My dad never treated me like a fragile princess. Around our house it was, “The lawn needs mowin’. Have at it.” So I grew up thinking if he had confidence that I could cut the grass with a push mower and a ten-year-old’s determination, then by god I could do anything. Maybe that’s why I did a lot of risky things in my youth (Didn’t we all?). I’d tell you about them but I don't want to scare you.
I eventually grew up (sort of) and moved to California where I met a guy who asked me to take scuba diving lessons with him. I said sure. There was only one hitch to the plan. I’m afraid of the water. See, here’s the deal…you can’t breathe under water and I know this. Did I share my fears with my guy? Nope. I figured I'd have air tanks. How hard could it be?
We signed up for the class. So far so good. Then I read the fine print. I couldn’t take the course without demonstrating water proficiencies—like swimming. Hitch number two: I can’t swim. It’s not that I don’t know how to swim. I’ve taken lessons. But me moving through water is not swimming. It’s more like a wet version of the Funky Chicken.
As it turned out, I needn’t have worried. The pool was teaming with eager students thrashing around like dolphins in a squid-feeding frenzy. The instructors couldn’t distinguish my one Funky Chicken lap from the ten required laps completed by dozens of other students. I passed the test by default.
Then came the diving test. The idea of it was laughable. They actually expected me to swim to the bottom of the deep end of the pool to fetch a ten-pound weight. I calculated the depth. It was over my head. Plus, I’d have to open my eyes under water, which meant that I could see that it was over my head. No way was I going to do that, not even for my guy. So, as foreign as it was to me, I attempted a fragile-princess smile and turned my hands upward toward the heavens in an earnest plea.

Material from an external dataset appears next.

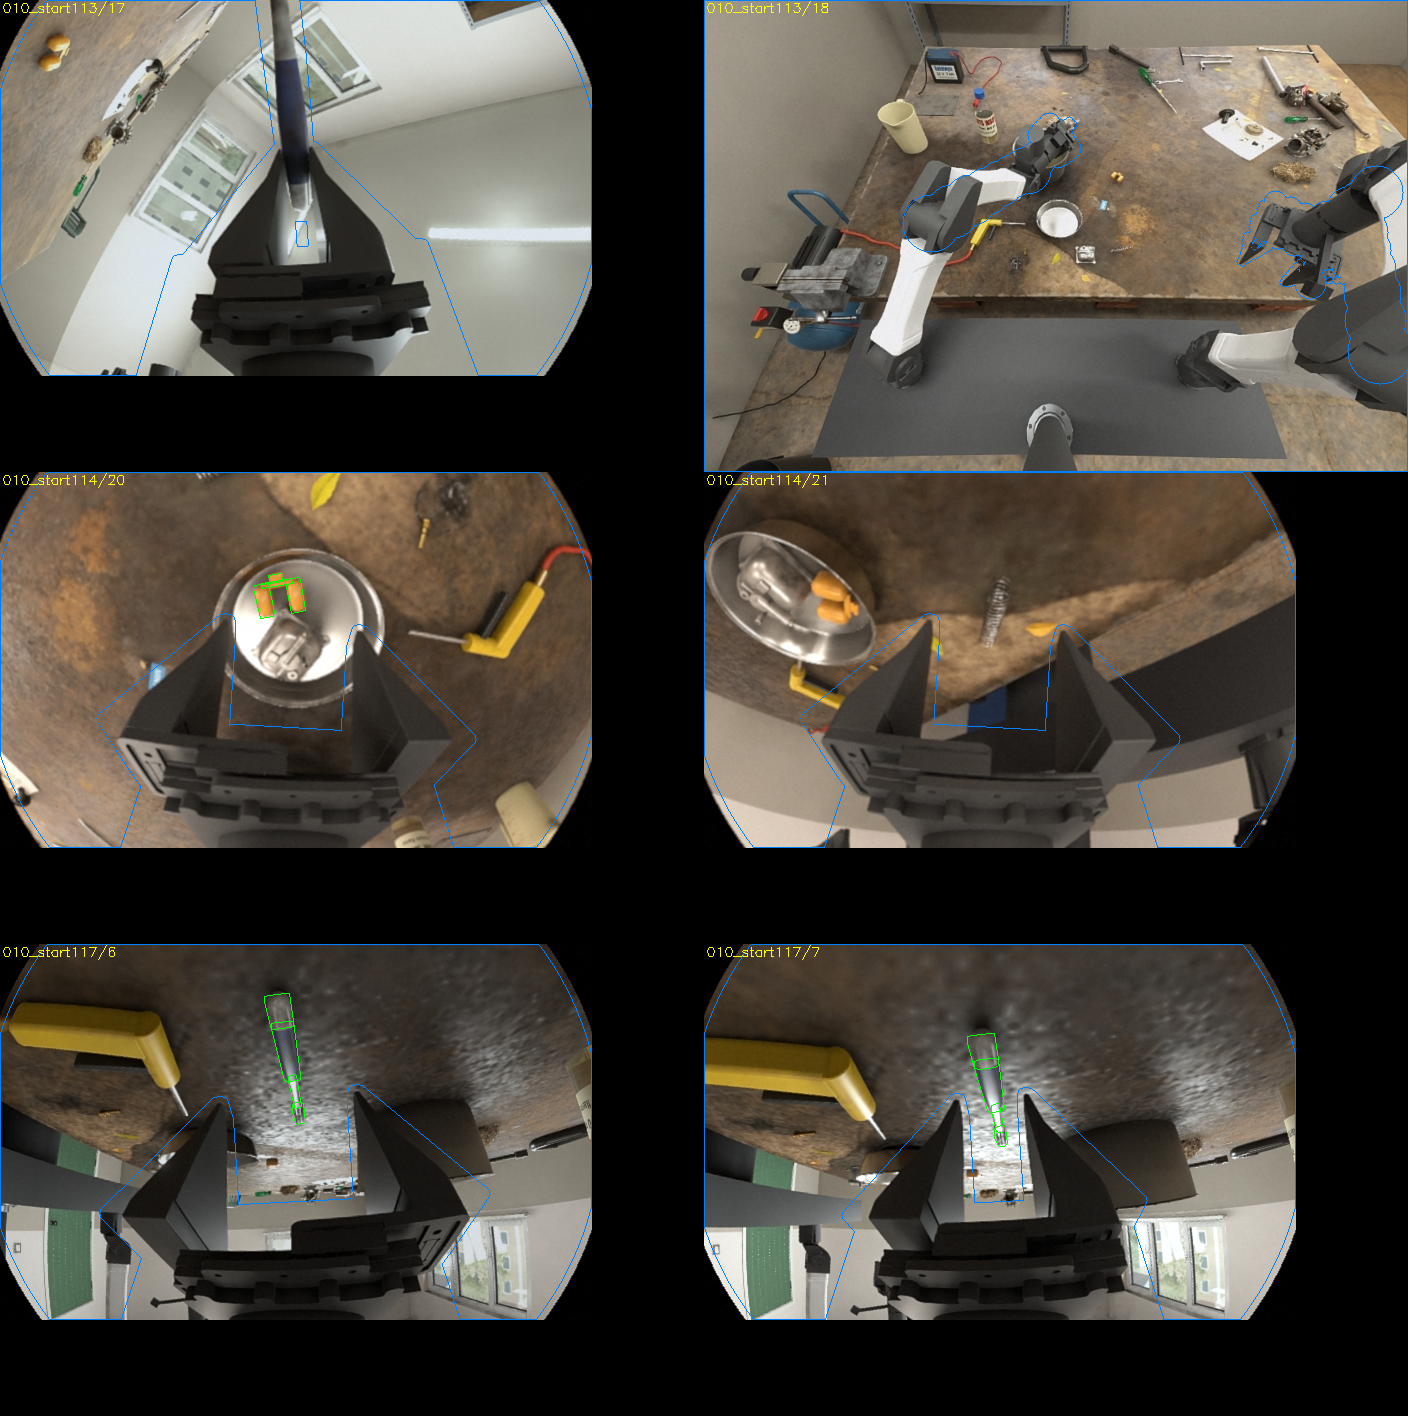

“I’m very buoyant in the water,” I said, “so I can’t do that exercise.”
Obviously my performance failed to impress, because a moment later the instructor dropped a ten-pound weight into my open hands, and I shot to the bottom of the pool like a torpedo.
It gets worse. Are you ready?
In order to become a certified PADI diver you have to eventually leave the relative safety of the swimming pool and go into the ocean. It was February and Los Angeles had been rocked by winter storms so fierce that one had washed away the Santa Monica pier.
Our first beach dive took place on a stormy day at Redondo Beach. Our mission—should we choose to accept it—was to swim out to a buoy and back without our tanks. If we survived that, we were to make a second foray with our tanks, submerging at the buoy and performing some exercises.
The surf was around six feet. I was wearing only a wet suit, mask, snorkel, and swim fins each as large as the USS Kitty Hawk. I stood on the shore watching the waves pound the sand with a force that made me question if the relationship with my guy was going to last till summer.
I made it out to the buoy the first time, but the surge was so strong I had to hold on to the chain or be swept away. Then I Funky Chickened back to shore. I was tired. Some of my fellow students had lost masks and fins in the raging water. Some had refused to go. Those people obviously didn’t have a father who made them cut the grass with a push mower.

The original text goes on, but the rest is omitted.